One thing you shouldn't do during a parity build with a shingled drive is write more data to the array.  I tried and performance dropped to under 10MB/s after about 7GB transferred.

I'd have thought that was obvious, given the characteristics of shingled drives  :)

 

However, even with standard PMR drives it's not a good idea to actively use the array during a parity sync ... it simply slows everything down.

 

  • Author

Yes it is obvious, but I it's often the most obvious things we never think of  :P

Agree ... I've had more than my share of "slap face because I couldn't believe I did that" moments  :)

  • Author

Of course my "test" was fully planned so I could report back to other members who hadn't realised it was so obvious.  It wasn't that I hadn't thought of the obvious :-X

While I'd happily use these SMR drives as data drives I'm still not convinced they are a good choice for parity.

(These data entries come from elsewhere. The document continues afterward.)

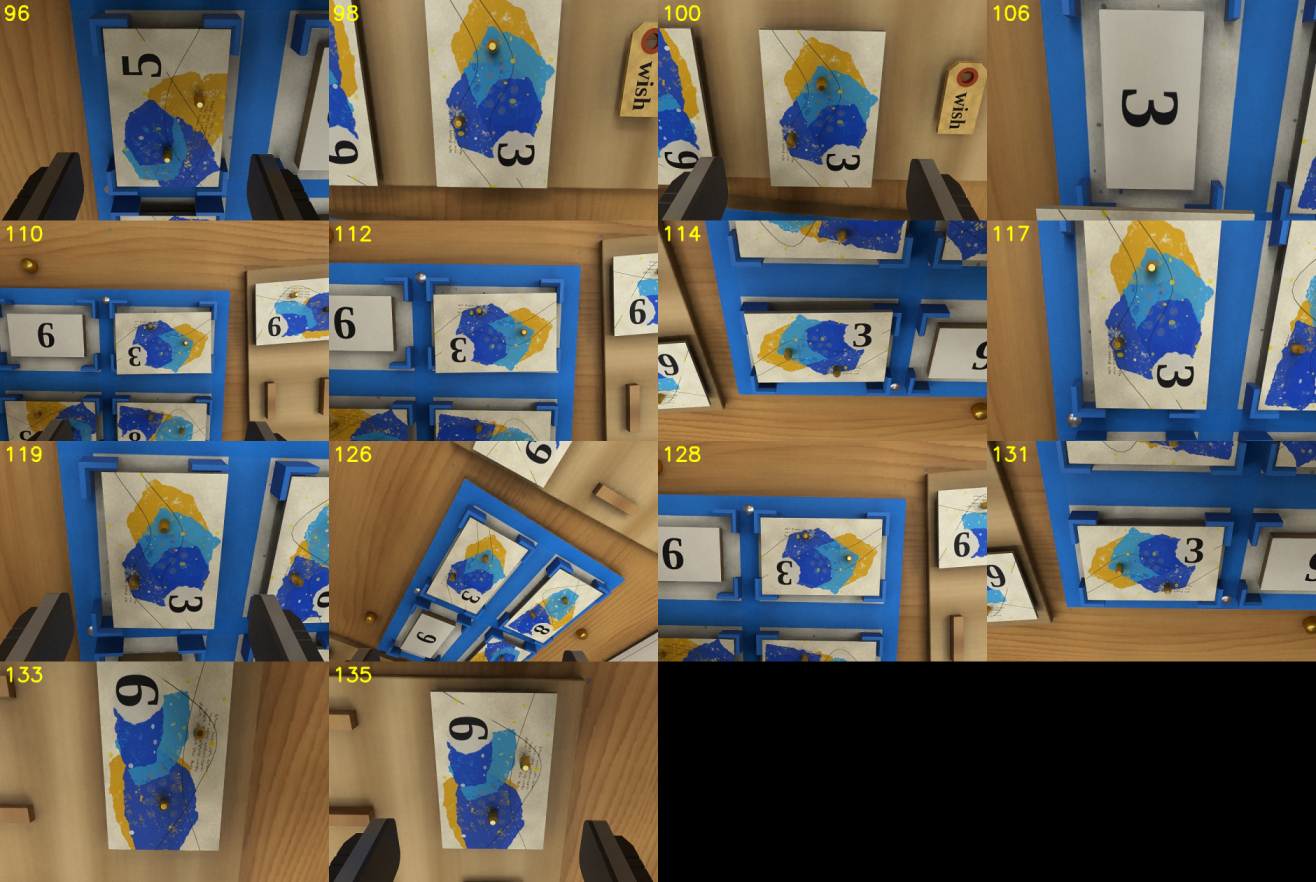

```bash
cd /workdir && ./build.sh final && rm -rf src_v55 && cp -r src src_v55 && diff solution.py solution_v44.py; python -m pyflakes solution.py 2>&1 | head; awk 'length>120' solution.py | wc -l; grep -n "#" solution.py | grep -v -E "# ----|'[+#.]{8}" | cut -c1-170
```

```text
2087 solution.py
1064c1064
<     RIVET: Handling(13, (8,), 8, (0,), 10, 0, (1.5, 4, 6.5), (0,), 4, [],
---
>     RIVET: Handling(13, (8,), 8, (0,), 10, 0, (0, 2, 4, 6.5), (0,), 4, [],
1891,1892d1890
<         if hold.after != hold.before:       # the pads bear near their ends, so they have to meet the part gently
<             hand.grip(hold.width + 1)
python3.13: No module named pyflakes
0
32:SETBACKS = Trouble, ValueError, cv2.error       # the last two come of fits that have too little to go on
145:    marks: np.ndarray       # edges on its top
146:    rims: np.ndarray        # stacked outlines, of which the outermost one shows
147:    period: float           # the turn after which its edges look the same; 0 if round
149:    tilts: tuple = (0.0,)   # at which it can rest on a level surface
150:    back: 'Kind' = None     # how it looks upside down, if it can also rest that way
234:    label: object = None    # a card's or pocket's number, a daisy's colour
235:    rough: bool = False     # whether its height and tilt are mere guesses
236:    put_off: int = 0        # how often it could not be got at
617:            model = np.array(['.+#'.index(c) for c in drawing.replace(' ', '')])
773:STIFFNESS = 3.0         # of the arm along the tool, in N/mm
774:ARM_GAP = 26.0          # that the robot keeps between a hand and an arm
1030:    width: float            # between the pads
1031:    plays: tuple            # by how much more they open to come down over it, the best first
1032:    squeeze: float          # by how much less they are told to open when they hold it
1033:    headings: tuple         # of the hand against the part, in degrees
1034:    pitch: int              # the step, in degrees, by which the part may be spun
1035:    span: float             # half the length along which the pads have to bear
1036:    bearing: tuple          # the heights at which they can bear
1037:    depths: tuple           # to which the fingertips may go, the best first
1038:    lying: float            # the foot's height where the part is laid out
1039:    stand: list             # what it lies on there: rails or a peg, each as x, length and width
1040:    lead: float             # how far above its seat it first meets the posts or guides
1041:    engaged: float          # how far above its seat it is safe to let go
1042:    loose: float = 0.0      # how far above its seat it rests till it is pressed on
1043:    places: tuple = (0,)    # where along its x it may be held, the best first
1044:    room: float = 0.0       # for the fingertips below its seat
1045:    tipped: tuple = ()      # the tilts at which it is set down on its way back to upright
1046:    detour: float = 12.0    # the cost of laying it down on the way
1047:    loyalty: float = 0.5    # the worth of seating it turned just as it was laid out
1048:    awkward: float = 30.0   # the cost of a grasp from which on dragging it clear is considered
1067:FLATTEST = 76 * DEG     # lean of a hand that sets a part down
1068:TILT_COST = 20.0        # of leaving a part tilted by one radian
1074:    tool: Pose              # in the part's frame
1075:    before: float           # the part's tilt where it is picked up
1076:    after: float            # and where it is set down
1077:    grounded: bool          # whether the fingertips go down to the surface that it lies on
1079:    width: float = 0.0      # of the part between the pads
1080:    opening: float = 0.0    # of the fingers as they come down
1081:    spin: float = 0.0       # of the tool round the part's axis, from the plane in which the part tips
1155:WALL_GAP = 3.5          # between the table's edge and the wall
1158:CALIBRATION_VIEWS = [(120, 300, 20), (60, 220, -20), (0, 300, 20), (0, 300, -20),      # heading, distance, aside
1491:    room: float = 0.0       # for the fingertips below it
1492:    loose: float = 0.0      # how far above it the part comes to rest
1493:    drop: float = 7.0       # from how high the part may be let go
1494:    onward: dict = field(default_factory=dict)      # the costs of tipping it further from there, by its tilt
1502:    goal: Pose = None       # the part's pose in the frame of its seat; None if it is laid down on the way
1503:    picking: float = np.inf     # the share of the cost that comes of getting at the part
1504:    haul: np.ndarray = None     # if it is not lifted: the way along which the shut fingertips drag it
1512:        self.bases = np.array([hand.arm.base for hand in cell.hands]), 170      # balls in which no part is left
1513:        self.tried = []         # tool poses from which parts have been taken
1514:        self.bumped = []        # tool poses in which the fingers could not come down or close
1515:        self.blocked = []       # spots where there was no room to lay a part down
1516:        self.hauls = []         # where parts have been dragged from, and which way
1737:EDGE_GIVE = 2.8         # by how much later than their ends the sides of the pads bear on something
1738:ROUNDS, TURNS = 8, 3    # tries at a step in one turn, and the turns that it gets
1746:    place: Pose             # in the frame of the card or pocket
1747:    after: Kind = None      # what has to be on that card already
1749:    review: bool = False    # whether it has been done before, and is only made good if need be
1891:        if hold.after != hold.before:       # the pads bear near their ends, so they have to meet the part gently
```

Yes, I've ready about people's positive experiences of using them that way, but I remain sceptical. And they run so hot, too.

 

  • Author

I am just rebuilding another drive (larger drive) and currently my Shingled parity drive is a couple of degrees cooler than all but 2 of my data drives

 

While I'd happily use these SMR drives as data drives I'm still not convinced they are a good choice for parity. Yes, I've ready about people's positive experiences of using them that way, but I remain sceptical. And they run so hot, too.

 

So you would recommend the Helium drives for parity? They run sooo expensive.:D

Or maybe dual parity is the sum of both drives (2x4TB=8TB)? Doesn't seem like it would work that way, but I really know nothing about it.